Gender, Faith, and Development (3-3)
‘The timely, thought-provoking essays of this book provide valuable evidence of the impact of different gender and faith perspectives on practical development issues while also highlighting the complexities and ambiguities of religious influences. Development workers, researchers and social activists will gain from these studies a greater awareness and more critical understanding of how different religious beliefs and practices, whether of Christianity, Buddhism or Islam in the Middle East, Asia, Africa or Latin America, can either be a potential barrier or alternatively a strong incentive for social change.’
Girls and women enter prostitution in Thailand for complex reasons, and researchers are likely to point to the lack of educational and economic opportunities for poor females, as well as the demands of a profitable sex-tourism industry. However, a number of studies have suggested that cultural factors also play a part in sustaining the sex industry in Thailand. The tendency of Buddhist teachings not to view sex work as immoral or degrading removes much of the stigma associated with similar work in many other cultures.
In Thai culture prostitutes are not viewed with universal negativity and in the Buddhist texts we find stories about prostitutes, often as friends of the Buddha. Moreover, as Peach tells us, one popular attitude towards prostitution in Thailand is that it enables women to earn money that they can give as donations to monks. This provides them with an opportunity to earn merit in order to improve their kamma for a better rebirth in the next life (i.e. as a man). Thus, ‘traditional Thai Buddhist culture functions to legitimate the trafficking industry, and thereby deny the human rights of women involved in sexual slavery’.
Although this understanding of kamma is embedded in Thai society, the
Buddhist tradition can also be interpreted to support the view that men and women are equal; it can thus provide ‘sources of empowerment and liberation for women’. This feminist exposition of Buddhism has become the subject of numerous books and articles in different Buddhist traditions.
These studies emphasize men and women’s equal ability to gain enlightenment, positive images of women and the feminine in the texts, as well as the existence of the bhikkhuni ordination at the time of the Buddha. For instance, one popular view is that Buddhist teachings are essentially gender neutral and any patriarchal influences are later corruptions of the tradition. However, are such feminist interpretations of the Buddhist texts relevant in practice? Or do they represent elite perspectives that have emerged within a context of Western feminist critique and have little relevance at the grassroots level?

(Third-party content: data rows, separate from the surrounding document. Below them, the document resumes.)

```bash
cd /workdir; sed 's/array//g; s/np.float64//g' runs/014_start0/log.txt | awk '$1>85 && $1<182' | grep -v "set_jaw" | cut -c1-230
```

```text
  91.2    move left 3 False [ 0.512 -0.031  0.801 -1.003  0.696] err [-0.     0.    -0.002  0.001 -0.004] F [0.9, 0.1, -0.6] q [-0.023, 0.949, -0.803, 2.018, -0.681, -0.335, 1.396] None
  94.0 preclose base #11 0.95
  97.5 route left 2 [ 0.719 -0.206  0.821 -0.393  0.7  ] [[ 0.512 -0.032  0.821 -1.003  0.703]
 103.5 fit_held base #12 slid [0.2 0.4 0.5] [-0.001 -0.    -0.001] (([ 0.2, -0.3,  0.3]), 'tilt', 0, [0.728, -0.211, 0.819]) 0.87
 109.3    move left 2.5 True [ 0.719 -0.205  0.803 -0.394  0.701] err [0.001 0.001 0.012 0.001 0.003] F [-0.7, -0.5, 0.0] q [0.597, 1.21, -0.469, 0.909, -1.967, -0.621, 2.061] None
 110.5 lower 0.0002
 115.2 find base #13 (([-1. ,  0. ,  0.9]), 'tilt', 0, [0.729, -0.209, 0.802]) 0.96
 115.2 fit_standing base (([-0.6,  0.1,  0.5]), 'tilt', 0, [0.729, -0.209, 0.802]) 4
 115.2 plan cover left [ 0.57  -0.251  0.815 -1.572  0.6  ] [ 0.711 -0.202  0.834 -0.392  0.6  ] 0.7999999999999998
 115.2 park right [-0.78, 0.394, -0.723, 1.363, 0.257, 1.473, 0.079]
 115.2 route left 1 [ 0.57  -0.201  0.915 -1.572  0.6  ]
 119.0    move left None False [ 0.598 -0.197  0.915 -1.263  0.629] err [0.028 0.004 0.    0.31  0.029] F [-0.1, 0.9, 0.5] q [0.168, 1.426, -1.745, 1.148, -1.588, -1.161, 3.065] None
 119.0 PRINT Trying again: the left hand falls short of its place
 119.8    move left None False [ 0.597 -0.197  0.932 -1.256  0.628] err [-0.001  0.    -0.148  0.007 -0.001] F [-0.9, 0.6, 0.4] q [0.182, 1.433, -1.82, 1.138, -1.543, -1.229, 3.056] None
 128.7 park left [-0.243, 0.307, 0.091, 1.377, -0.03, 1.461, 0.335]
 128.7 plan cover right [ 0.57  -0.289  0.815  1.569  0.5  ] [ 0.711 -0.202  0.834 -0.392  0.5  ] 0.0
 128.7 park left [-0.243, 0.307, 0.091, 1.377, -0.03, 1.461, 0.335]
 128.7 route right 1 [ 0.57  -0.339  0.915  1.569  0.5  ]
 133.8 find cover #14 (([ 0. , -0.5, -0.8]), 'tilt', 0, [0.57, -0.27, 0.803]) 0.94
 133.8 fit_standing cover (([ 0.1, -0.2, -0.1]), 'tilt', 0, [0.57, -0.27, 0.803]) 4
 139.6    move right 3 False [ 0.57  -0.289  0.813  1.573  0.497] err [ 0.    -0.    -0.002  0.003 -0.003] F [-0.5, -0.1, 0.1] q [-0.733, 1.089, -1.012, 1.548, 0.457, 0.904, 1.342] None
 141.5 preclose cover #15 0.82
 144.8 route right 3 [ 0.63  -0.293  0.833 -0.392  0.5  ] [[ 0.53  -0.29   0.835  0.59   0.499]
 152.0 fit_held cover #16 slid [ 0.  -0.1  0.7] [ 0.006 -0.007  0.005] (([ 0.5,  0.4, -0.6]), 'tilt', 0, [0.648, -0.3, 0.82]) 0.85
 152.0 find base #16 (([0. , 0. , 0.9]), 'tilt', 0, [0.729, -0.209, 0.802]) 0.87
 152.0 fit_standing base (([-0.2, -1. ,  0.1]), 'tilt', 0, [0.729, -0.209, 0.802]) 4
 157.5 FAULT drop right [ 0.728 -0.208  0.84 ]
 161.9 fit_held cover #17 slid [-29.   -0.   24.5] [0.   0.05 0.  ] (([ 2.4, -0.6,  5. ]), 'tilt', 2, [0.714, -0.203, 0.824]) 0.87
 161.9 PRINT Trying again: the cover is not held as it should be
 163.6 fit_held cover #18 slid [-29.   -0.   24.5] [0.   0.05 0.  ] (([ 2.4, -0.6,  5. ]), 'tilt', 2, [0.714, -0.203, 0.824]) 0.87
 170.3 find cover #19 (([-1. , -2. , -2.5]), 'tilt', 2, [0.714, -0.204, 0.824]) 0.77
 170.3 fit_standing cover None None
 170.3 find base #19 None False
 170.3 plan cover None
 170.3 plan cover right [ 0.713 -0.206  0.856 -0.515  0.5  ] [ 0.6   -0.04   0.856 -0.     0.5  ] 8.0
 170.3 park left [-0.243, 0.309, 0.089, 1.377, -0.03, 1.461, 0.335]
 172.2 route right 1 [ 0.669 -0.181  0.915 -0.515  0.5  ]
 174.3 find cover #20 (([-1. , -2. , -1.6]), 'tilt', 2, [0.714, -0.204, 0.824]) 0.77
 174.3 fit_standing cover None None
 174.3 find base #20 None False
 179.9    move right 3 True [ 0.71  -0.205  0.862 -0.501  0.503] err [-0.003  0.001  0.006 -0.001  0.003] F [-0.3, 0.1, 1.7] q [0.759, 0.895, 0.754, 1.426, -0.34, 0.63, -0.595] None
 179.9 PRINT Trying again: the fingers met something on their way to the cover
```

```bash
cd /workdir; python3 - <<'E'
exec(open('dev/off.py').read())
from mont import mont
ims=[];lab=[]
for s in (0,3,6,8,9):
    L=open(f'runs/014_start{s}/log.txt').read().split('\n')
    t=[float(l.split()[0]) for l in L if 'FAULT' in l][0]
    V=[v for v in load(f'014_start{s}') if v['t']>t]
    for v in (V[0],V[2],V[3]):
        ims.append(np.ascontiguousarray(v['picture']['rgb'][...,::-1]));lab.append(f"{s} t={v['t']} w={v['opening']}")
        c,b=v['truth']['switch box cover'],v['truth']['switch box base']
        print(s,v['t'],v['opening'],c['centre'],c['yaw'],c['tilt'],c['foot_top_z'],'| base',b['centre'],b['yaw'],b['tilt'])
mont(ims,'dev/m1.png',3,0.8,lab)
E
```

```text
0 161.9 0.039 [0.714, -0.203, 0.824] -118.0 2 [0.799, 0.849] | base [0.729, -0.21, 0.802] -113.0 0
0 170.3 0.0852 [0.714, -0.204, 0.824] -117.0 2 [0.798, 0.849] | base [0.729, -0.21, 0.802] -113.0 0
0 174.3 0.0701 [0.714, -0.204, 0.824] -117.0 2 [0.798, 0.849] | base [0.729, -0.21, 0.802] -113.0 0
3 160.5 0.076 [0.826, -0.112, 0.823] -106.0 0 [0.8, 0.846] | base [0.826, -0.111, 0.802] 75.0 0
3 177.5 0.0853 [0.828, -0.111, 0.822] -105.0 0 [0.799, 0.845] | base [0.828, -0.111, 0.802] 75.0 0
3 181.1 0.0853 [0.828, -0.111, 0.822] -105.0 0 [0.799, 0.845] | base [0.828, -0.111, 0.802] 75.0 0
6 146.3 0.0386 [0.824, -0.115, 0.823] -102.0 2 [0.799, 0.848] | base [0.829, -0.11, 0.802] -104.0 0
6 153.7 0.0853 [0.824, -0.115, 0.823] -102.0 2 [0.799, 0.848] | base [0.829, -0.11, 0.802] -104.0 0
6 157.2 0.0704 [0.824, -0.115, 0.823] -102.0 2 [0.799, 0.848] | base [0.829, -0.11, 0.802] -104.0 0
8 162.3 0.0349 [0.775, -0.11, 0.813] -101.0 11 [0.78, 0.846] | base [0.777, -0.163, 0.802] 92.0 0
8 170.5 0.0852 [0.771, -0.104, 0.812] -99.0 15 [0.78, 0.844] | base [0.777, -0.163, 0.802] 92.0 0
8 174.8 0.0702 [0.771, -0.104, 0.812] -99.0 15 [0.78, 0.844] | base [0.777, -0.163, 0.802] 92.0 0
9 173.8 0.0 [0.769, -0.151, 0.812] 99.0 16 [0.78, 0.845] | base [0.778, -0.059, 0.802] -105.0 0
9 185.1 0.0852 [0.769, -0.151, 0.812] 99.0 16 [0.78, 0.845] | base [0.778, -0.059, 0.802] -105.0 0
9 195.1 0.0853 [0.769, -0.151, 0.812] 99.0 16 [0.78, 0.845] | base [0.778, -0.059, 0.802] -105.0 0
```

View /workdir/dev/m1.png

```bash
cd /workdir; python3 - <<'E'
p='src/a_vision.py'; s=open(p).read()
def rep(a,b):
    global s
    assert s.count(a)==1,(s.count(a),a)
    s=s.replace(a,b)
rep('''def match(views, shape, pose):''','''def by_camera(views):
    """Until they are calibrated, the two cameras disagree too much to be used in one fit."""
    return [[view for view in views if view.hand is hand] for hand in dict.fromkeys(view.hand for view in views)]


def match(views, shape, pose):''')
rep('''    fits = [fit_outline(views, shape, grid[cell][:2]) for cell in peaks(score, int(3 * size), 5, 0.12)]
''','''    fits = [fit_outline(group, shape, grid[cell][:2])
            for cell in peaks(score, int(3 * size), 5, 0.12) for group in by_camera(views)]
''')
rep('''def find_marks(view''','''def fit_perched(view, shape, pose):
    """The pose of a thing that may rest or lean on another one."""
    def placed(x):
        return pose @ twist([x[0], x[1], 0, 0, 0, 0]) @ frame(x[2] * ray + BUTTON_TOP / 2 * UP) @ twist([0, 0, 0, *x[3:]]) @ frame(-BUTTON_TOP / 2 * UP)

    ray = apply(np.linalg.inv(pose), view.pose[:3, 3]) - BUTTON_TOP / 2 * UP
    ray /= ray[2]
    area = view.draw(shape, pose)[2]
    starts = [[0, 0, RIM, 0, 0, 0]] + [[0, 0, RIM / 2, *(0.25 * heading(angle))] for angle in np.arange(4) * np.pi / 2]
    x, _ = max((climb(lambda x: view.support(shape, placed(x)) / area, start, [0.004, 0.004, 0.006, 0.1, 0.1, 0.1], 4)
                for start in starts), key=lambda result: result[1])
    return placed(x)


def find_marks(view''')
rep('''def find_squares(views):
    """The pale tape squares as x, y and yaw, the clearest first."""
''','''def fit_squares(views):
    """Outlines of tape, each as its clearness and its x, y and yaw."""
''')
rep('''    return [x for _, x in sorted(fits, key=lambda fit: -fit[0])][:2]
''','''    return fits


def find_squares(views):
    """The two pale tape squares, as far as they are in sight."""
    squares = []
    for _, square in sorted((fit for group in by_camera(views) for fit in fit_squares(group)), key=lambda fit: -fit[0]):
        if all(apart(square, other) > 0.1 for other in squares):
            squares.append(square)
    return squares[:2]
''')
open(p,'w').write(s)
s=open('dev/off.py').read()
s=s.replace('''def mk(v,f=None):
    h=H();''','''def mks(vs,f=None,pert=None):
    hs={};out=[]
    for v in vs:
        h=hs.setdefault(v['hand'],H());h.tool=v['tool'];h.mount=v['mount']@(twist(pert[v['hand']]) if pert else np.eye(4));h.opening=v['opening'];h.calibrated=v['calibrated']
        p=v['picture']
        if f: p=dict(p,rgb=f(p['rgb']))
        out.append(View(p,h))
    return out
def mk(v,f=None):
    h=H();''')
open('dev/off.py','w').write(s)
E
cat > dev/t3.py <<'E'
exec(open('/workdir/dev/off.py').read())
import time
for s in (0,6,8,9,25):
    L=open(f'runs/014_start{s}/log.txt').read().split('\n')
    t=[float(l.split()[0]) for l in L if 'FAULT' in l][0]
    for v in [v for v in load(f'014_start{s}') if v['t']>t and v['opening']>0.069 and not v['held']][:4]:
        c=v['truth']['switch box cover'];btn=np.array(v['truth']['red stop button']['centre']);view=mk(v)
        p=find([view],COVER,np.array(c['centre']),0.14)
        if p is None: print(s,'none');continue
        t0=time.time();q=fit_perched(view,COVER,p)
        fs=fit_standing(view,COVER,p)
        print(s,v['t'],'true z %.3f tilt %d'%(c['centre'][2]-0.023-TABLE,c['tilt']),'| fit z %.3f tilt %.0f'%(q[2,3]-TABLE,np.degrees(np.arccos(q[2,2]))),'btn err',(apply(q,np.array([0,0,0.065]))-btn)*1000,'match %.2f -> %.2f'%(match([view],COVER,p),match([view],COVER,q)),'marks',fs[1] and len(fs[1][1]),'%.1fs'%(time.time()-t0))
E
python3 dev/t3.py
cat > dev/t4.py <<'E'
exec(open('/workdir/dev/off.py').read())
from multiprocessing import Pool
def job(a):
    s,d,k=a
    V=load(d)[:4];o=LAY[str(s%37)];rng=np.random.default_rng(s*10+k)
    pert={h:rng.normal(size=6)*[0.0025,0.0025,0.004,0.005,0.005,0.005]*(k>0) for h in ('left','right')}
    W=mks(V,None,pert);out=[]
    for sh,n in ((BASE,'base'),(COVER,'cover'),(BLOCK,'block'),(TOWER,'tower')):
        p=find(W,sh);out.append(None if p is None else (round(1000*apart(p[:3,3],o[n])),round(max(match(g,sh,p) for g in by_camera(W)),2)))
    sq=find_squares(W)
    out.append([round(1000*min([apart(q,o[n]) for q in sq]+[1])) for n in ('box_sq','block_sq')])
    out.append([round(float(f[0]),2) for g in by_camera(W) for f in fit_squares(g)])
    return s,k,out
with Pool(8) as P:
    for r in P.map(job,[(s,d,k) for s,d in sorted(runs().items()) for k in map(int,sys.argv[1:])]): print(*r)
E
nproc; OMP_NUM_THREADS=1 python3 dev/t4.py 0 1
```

For instance, reading the work of some Buddhist feminist authors one gets the impression that they are speaking about a generic Buddhism that has been responsive to gender issues and concerns as it has trans-located to the West, rather than Buddhism as it is actually lived and practiced in Asian contexts . As Peach writes:
Who is doing the reinterpreting, and for what audience? Would the reinterpreted texts be taught in school? If not, how would the reinterpretations be disseminated? Do Thai women – especially mothers and prostitutes – read Buddhist texts? If not, is it reasonable to assume that Buddhist monks will recite reinterpreted scriptures in religious services? What other mechanisms are available within local communities to communicate these new understandings to women? More generally, it may not always be possible to empower women using a ‘local’ cultural strategy such as textual reinterpretation, in part because of explicit religious or cultural restrictions on women’s autonomy to engage in such practices, including women’s basic literacy skills.